Lessons learned for future deployments

Most of the problems encountered on this cruise have been covered in the Report of the Autosub Loss Inquiry Board chaired by Prof. J. Strut. The loss was caused by a technical systems failure. From the information available, this was equally likely to have been due to an abort command or a complete loss of power.

The Board recommended that steps should be taken to:

• Reduce probability of failure: risk can be reduced by making any event that might cause a loss of power or trigger an abort less probable. This goal will demand greater emphasis on designing for robustness and reliability and on developing screening tests to reveal faults before the start of a mission.

• Assess mission risk and AUV system reliability: It is suggested that numerical estimates be made of system reliability to focus design attention on the need to reduce risk to an acceptable level and to support design and mission operation decisions.

• Reduce the consequences: It is necessary to investigate the options for developing improved measures to enable the AUV to be retrieved or to “limp” home in the event of a failure under ice.

• Retrieve fault condition data: Information on the fault states of the system and the timing of failure events during a mission is important if the system developers are to learn from failure and develop corrective actions. The means of transmitting this information from a stranded AUV to the mother ship should be developed.

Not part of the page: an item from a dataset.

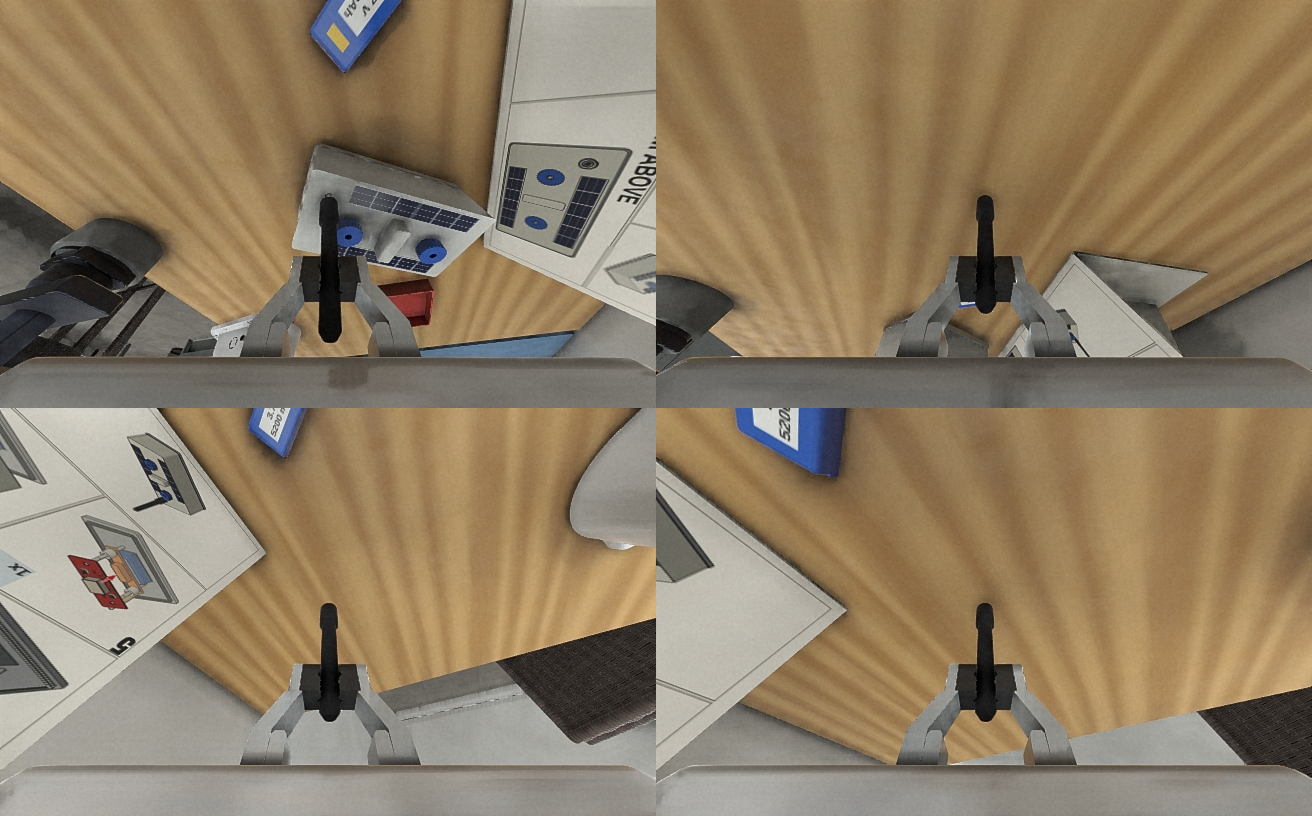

• Implement techniques for the identification and assessment of system technical risk. Typical good practice is to perform “design FMECA” and “process FMECA”

• Implement techniques to understand the level of system reliability achieved. Appropriate systems reliability tools include; reliability block diagrams/network analysis, fault tree analysis and event tree analysis.

Map of a part of Dronning Maud Land, Antarctica showing the location of the Fimbul Ice Shelf (south of South Africa) and the track of the RRS James Clark Ross in red.

Ice front of the Fimbul Ice Shelf from the wheelhouse top of the RRS James Clark Ross.

Schematic of the track taken by Autosub2 on its successful Mission 382 under the Fimbul Ice Shelf. The AUV tracked the seabed on the south-bound leg, turning at 25km and changing to follow the underside of the ice shelf on its return north.

Schematic of the intended track of Autosub2 on Mission 383, the path being a 'yo-yo' to profile the water column properties between the seabed and the ice shelf. Triangulation from the ship of transmissions from the emergency beacon placed the stranded vehicle some 17.5km under the ice shelf. The triangulation was repeated six days later and showed a difference of only 250m from the original estimate, suggestion to the team that the vehicle had not moved.

Images and schematics from the cruise report.